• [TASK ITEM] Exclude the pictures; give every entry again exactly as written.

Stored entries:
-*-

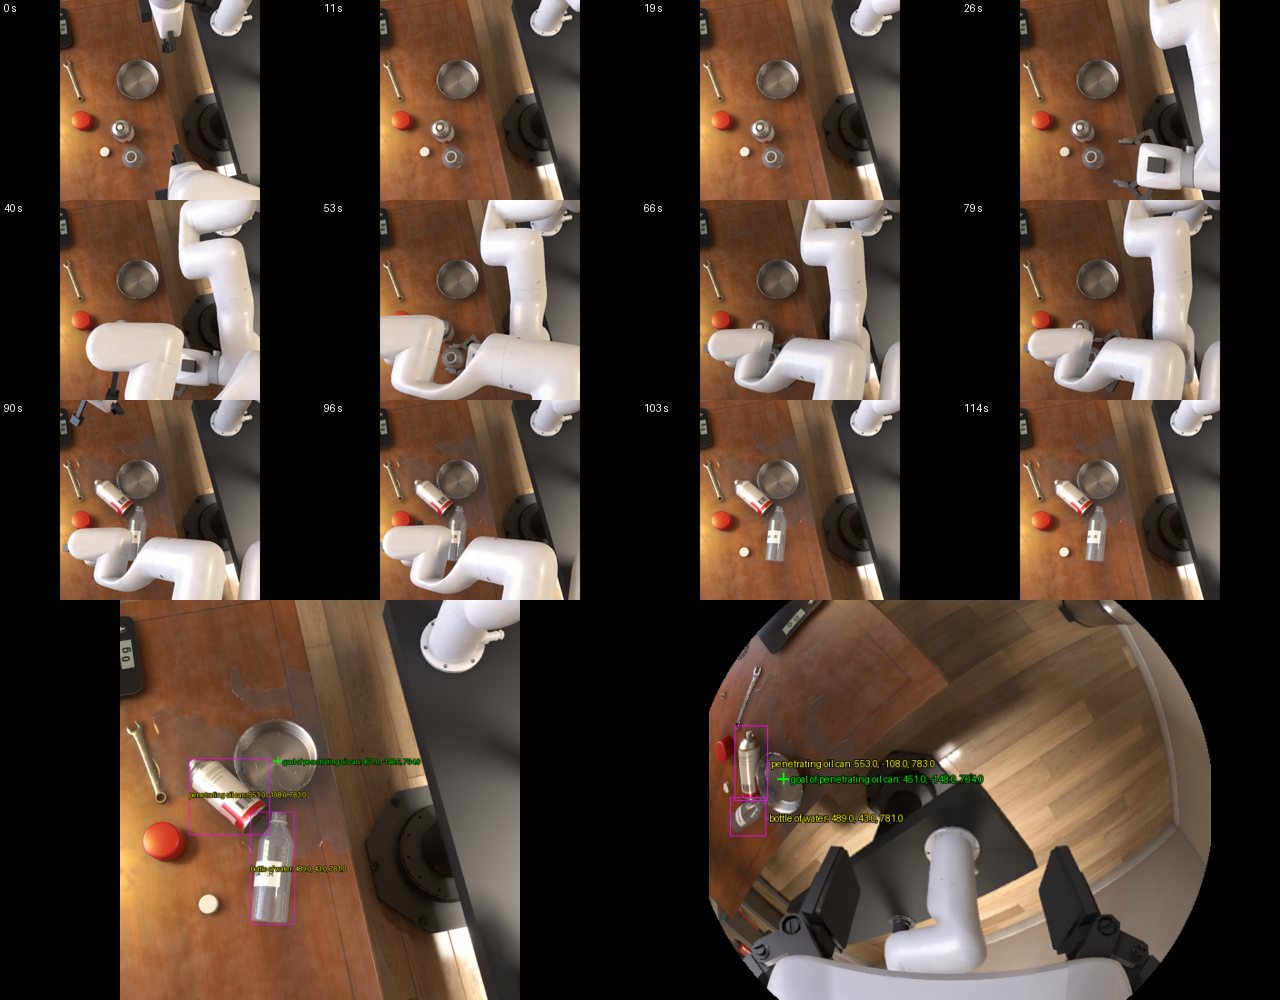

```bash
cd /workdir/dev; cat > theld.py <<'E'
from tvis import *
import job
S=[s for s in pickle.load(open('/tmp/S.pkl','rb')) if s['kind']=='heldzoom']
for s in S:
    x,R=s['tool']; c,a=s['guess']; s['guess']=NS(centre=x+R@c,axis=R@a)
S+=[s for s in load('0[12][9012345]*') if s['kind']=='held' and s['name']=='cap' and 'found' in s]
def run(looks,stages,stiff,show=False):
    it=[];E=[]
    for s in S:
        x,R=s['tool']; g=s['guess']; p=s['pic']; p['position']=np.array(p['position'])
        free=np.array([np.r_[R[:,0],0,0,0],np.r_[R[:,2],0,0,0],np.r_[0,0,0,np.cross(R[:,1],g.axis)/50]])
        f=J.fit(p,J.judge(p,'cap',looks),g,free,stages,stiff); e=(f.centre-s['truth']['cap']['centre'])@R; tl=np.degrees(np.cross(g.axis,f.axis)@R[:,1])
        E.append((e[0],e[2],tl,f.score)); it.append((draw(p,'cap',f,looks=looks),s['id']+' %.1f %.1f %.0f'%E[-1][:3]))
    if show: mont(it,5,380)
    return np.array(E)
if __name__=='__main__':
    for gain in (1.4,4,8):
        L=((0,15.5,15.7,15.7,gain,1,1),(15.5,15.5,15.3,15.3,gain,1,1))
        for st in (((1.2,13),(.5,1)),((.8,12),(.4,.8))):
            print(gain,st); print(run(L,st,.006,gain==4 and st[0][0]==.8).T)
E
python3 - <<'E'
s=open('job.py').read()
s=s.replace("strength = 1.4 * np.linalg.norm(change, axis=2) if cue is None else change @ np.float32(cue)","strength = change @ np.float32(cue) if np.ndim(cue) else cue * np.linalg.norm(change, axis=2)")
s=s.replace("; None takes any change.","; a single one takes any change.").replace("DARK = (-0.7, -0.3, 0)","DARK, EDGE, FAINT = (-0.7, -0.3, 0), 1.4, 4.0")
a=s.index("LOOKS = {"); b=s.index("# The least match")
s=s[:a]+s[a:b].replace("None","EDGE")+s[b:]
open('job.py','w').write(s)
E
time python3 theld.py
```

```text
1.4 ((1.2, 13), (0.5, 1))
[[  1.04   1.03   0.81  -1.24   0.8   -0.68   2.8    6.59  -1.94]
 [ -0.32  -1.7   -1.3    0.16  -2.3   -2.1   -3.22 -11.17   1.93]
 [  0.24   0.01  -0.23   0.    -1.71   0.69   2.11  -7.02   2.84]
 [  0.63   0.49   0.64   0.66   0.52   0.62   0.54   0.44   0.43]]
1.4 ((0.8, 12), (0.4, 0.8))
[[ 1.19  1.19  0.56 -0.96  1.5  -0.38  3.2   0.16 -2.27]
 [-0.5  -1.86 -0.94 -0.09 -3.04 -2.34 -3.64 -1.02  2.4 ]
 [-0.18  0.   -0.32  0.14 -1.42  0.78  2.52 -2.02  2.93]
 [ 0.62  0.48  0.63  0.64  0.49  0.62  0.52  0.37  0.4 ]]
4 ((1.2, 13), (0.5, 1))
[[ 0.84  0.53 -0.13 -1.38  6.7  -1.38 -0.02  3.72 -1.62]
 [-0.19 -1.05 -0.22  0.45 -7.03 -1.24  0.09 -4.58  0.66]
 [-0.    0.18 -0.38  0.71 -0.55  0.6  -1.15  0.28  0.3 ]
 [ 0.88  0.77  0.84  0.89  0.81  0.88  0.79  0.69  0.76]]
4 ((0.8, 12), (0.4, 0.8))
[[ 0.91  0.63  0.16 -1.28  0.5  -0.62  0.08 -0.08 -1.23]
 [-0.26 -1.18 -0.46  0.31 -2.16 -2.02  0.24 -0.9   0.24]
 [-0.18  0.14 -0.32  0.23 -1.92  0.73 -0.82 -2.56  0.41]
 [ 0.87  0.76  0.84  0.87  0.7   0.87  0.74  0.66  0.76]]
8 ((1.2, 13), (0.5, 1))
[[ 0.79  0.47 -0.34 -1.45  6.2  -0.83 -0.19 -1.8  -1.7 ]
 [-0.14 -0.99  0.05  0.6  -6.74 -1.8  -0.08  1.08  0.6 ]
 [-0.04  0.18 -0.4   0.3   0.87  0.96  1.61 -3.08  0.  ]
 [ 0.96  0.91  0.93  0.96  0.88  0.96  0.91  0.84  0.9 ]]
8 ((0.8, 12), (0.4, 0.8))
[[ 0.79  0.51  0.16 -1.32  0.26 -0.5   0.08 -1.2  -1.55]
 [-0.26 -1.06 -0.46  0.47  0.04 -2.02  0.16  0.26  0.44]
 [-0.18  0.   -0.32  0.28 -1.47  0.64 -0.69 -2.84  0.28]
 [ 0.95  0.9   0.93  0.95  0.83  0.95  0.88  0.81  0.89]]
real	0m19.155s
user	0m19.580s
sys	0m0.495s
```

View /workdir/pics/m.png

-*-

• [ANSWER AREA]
```bash
cd /workdir/dev; cat > theld.py <<'E'
from tvis import *
import job
S=[s for s in pickle.load(open('/tmp/S.pkl','rb')) if s['kind']=='heldzoom']
for s in S:
    x,R=s['tool']; c,a=s['guess']; s['guess']=NS(centre=x+R@c,axis=R@a)
S+=[s for s in load('0[12][9012345]*') if s['kind']=='held' and s['name']=='cap' and 'found' in s]
def run(looks,stages,stiff,show=False):
    it=[];E=[]
    for s in S:
        x,R=s['tool']; g=s['guess']; p=s['pic']; p['position']=np.array(p['position'])
        free=np.array([np.r_[R[:,0],0,0,0],np.r_[R[:,2],0,0,0],np.r_[0,0,0,np.cross(R[:,1],g.axis)/50]])
        f=J.fit(p,J.judge(p,'cap',looks),g,free,stages,stiff); e=(f.centre-s['truth']['cap']['centre'])@R; tl=np.degrees(np.cross(g.axis,f.axis)@R[:,1])
        E.append((e[0],e[2],tl,f.score)); it.append((draw(p,'cap',f,looks=looks),s['id']+' %.1f %.1f %.0f'%E[-1][:3]))
    if show: mont(it,5,380)
    return np.array(E)
if __name__=='__main__':
    for gain in (1.4,4,8):
        L=((0,15.5,15.7,15.7,gain,1,1),(15.5,15.5,15.3,15.3,gain,1,1))
        for st in (((1.2,13),(.5,1)),((.8,12),(.4,.8))):
            print(gain,st); print(run(L,st,.006,gain==4 and st[0][0]==.8).T)
E
python3 - <<'E'
s=open('job.py').read()
s=s.replace("strength = 1.4 * np.linalg.norm(change, axis=2) if cue is None else change @ np.float32(cue)","strength = change @ np.float32(cue) if np.ndim(cue) else cue * np.linalg.norm(change, axis=2)")
s=s.replace("; None takes any change.","; a single one takes any change.").replace("DARK = (-0.7, -0.3, 0)","DARK, EDGE, FAINT = (-0.7, -0.3, 0), 1.4, 4.0")
a=s.index("LOOKS = {"); b=s.index("# The least match")
s=s[:a]+s[a:b].replace("None","EDGE")+s[b:]
open('job.py','w').write(s)
E
time python3 theld.py
```

```text
1.4 ((1.2, 13), (0.5, 1))
[[  1.04   1.03   0.81  -1.24   0.8   -0.68   2.8    6.59  -1.94]
 [ -0.32  -1.7   -1.3    0.16  -2.3   -2.1   -3.22 -11.17   1.93]
 [  0.24   0.01  -0.23   0.    -1.71   0.69   2.11  -7.02   2.84]
 [  0.63   0.49   0.64   0.66   0.52   0.62   0.54   0.44   0.43]]
1.4 ((0.8, 12), (0.4, 0.8))
[[ 1.19  1.19  0.56 -0.96  1.5  -0.38  3.2   0.16 -2.27]
 [-0.5  -1.86 -0.94 -0.09 -3.04 -2.34 -3.64 -1.02  2.4 ]
 [-0.18  0.   -0.32  0.14 -1.42  0.78  2.52 -2.02  2.93]
 [ 0.62  0.48  0.63  0.64  0.49  0.62  0.52  0.37  0.4 ]]
4 ((1.2, 13), (0.5, 1))
[[ 0.84  0.53 -0.13 -1.38  6.7  -1.38 -0.02  3.72 -1.62]
 [-0.19 -1.05 -0.22  0.45 -7.03 -1.24  0.09 -4.58  0.66]
 [-0.    0.18 -0.38  0.71 -0.55  0.6  -1.15  0.28  0.3 ]
 [ 0.88  0.77  0.84  0.89  0.81  0.88  0.79  0.69  0.76]]
4 ((0.8, 12), (0.4, 0.8))
[[ 0.91  0.63  0.16 -1.28  0.5  -0.62  0.08 -0.08 -1.23]
 [-0.26 -1.18 -0.46  0.31 -2.16 -2.02  0.24 -0.9   0.24]
 [-0.18  0.14 -0.32  0.23 -1.92  0.73 -0.82 -2.56  0.41]
 [ 0.87  0.76  0.84  0.87  0.7   0.87  0.74  0.66  0.76]]
8 ((1.2, 13), (0.5, 1))
[[ 0.79  0.47 -0.34 -1.45  6.2  -0.83 -0.19 -1.8  -1.7 ]
 [-0.14 -0.99  0.05  0.6  -6.74 -1.8  -0.08  1.08  0.6 ]
 [-0.04  0.18 -0.4   0.3   0.87  0.96  1.61 -3.08  0.  ]
 [ 0.96  0.91  0.93  0.96  0.88  0.96  0.91  0.84  0.9 ]]
8 ((0.8, 12), (0.4, 0.8))
[[ 0.79  0.51  0.16 -1.32  0.26 -0.5   0.08 -1.2  -1.55]
 [-0.26 -1.06 -0.46  0.47  0.04 -2.02  0.16  0.26  0.44]
 [-0.18  0.   -0.32  0.28 -1.47  0.64 -0.69 -2.84  0.28]
 [ 0.95  0.9   0.93  0.95  0.83  0.95  0.88  0.81  0.89]]
real	0m19.155s
user	0m19.580s
sys	0m0.495s
```

View /workdir/pics/m.png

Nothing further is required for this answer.